There is some evidence of excess risk of some cancers in the proximity of different types of mining facilities (Dondon et al., 2005, Hendryx et al., 2008, Wang et al., 2011). Dondon et al. (2005) described significant excess mortality due to lung, pharynx and digestive system cancers in the communes surrounding an ore mine in Salsigne, France. They suggested that this excess of cancer deaths is probably explained by arsenic environmental contamination typical from this kind of mining facilities. Hendryx et al. (2008) showed that residence in coal mining areas of Appalachia (USA) is a contributing factor to lung cancer, pointing that the results may be stronger for exposure to surface mining operations relative to underground mining because of greater exposure to airborne particulates from surface mining operations. Wang et al. (2011) also described significant excess mortality due to stomach cancer and other types, such as esophageal cancer in communities surrounding the ore mine of Dabaoshan in China. Moreover, Lopez-Abente et al. (2012) found no excess risk of pleural cancer in the proximity of mining facilities.

With respect to pollution sources, the European Commission directives passed in 2002 afforded a new means of studying the consequences of industrial pollution: the Integrated Pollution Prevention and Control (IPPC), governed both by Directive 96/61/CE and by Act 16/2002, which incorporates this Directive into the Spanish legal system, lays down that, to be able to operate, industries covered by the regulation must obtain the so-called Integrated Environmental Permit. Information gathered as a consequence of the application of these statutory provisions constitutes an inventory of geo-located industries with environmental impact in Spain and across Europe. This same enactment implemented the European Pollutant Emission Register (EPER), now updated in the form of the new European Pollutant Release and Transfer Register (E-PRTR), which incorporates additional information on releases. This new register makes it compulsory to declare all emissions that exceed the designated thresholds. IPPC and E-PRTR records thus constitute a public inventory of industries, created by the European Commission, which is a valuable resource for monitoring industrial pollution and, by extension, renders it possible for the association between residential proximity to such pollutant installations and risk of cancer mortality to be studied. Moreover, E-PRTR records contain information about the activities in which the installations are involved, e.g., in the case of the mining industry, there is a description of the ore-extraction method (opencast or underground) as well as the industrial sub-activity of each installation recorded. A description of this database has already been published elsewhere (Garcia-Perez et al., 2007).
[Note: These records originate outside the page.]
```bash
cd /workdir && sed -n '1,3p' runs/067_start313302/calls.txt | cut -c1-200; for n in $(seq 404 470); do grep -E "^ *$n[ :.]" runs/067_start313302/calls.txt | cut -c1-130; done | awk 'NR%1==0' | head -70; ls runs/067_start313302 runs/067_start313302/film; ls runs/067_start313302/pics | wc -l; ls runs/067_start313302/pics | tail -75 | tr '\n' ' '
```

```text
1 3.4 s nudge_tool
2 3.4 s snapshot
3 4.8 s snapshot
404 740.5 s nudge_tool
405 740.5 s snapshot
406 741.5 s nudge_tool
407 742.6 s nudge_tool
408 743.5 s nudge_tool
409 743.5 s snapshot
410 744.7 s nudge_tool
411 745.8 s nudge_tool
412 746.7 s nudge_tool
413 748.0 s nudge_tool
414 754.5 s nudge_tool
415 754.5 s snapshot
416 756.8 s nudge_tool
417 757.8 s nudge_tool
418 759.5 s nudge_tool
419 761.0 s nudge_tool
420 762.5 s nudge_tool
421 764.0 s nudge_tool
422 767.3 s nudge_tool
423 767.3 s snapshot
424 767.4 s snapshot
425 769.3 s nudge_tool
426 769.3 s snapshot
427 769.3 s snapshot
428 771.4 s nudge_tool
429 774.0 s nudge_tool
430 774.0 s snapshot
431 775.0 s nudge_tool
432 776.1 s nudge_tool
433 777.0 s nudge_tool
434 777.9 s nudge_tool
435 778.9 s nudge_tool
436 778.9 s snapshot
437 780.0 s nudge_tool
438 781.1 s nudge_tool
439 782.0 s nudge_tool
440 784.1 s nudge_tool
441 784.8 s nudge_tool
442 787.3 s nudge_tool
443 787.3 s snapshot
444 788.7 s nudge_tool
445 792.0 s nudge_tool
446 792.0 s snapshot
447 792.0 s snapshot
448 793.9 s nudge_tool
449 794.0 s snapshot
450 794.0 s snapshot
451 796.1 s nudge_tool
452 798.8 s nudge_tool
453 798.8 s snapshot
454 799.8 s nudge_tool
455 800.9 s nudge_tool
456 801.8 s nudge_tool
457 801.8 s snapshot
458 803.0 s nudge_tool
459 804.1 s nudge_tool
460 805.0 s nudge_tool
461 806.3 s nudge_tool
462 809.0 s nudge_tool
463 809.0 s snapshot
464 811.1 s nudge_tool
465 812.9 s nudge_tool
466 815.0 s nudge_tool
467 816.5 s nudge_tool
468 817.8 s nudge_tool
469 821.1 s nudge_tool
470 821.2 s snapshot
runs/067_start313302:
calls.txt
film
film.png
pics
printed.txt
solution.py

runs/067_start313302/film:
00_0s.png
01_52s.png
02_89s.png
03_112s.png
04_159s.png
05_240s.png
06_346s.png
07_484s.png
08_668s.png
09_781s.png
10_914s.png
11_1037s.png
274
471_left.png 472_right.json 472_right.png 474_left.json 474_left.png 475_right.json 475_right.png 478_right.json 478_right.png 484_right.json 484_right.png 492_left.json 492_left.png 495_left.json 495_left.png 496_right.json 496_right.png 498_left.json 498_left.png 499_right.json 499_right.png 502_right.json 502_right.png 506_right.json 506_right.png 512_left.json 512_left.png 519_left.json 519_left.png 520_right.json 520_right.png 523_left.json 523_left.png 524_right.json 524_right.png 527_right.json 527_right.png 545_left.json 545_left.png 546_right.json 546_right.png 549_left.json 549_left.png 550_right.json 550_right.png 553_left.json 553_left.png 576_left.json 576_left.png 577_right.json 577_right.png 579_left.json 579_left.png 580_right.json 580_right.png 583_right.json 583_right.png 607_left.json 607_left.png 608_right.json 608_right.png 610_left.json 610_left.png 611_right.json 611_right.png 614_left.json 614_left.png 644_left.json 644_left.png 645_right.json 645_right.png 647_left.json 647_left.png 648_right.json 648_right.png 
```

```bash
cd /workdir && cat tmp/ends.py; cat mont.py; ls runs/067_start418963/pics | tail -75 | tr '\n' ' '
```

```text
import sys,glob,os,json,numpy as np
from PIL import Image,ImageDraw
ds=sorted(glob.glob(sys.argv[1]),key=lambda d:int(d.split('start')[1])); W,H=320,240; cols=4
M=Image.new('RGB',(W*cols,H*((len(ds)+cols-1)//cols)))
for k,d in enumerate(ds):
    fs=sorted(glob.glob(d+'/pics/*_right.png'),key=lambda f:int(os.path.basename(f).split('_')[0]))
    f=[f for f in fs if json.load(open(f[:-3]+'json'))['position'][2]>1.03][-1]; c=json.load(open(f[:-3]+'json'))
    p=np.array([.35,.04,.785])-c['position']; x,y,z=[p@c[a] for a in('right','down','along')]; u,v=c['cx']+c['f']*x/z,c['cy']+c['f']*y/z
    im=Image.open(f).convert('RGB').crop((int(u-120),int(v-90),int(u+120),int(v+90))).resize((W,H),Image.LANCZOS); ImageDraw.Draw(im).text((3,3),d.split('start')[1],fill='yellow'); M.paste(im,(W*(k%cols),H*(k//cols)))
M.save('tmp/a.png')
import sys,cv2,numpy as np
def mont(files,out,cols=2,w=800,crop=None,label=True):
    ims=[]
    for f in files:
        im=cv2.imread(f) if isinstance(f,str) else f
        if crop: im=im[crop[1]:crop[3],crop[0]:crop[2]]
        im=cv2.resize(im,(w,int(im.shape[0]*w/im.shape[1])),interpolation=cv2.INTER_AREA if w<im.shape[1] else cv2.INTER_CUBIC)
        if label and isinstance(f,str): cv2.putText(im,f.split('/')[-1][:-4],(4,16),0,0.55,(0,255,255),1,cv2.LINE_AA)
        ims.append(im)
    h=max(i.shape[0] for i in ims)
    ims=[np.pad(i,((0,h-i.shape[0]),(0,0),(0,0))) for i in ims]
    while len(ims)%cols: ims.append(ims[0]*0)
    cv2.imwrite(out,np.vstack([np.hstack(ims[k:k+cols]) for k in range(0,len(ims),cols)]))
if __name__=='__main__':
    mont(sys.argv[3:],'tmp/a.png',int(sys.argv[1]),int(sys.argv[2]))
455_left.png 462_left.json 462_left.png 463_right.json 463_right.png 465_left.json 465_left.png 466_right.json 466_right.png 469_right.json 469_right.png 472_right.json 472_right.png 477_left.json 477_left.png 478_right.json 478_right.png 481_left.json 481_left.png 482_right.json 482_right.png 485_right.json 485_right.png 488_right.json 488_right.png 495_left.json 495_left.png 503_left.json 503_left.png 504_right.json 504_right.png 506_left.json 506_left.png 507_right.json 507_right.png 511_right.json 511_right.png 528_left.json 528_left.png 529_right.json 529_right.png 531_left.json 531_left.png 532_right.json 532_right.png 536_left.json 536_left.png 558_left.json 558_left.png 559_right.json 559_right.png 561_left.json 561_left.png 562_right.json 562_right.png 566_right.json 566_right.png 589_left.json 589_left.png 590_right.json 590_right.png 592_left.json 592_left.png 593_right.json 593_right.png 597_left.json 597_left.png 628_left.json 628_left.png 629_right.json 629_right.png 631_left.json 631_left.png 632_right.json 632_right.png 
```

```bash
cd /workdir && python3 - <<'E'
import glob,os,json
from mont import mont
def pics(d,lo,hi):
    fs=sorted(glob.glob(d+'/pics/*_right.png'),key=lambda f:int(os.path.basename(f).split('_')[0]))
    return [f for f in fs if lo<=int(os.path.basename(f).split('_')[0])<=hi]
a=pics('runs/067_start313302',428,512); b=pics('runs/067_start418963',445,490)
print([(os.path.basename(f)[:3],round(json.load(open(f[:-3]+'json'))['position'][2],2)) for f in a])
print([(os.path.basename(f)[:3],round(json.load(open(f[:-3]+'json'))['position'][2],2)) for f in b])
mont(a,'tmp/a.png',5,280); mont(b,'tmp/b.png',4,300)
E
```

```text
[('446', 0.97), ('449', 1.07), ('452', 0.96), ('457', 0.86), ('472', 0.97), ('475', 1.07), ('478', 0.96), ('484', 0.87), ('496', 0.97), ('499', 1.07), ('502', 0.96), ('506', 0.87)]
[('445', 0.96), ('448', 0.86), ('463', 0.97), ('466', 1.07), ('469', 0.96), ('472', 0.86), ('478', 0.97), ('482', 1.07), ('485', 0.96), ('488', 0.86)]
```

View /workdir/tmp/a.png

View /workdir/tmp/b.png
In this context, due to the availability of information on several categories of mines in the IPPC + E-PRTR database, the fact that previous studies focused on only a few tumors and specific types of mines (i.e., coal or metal ore), and the different statistical approaches adopted for analyzing the association between residential proximity to pollutant installations and cancer, the aims of this study were: (1) to assess possible excess mortality due to 32 types of cancer among populations residing in the vicinity of Spanish mining installations governed by the IPPC Directive and E-PRTR Regulation; (2) to study this risk in the context of different types of mines by reference to their respective E-PRTR categories; and, (3) to perform analyses for the population, both overall and by sex, in order to assess possible differences vis-à-vis some mining installations which might or might not point to occupational exposures.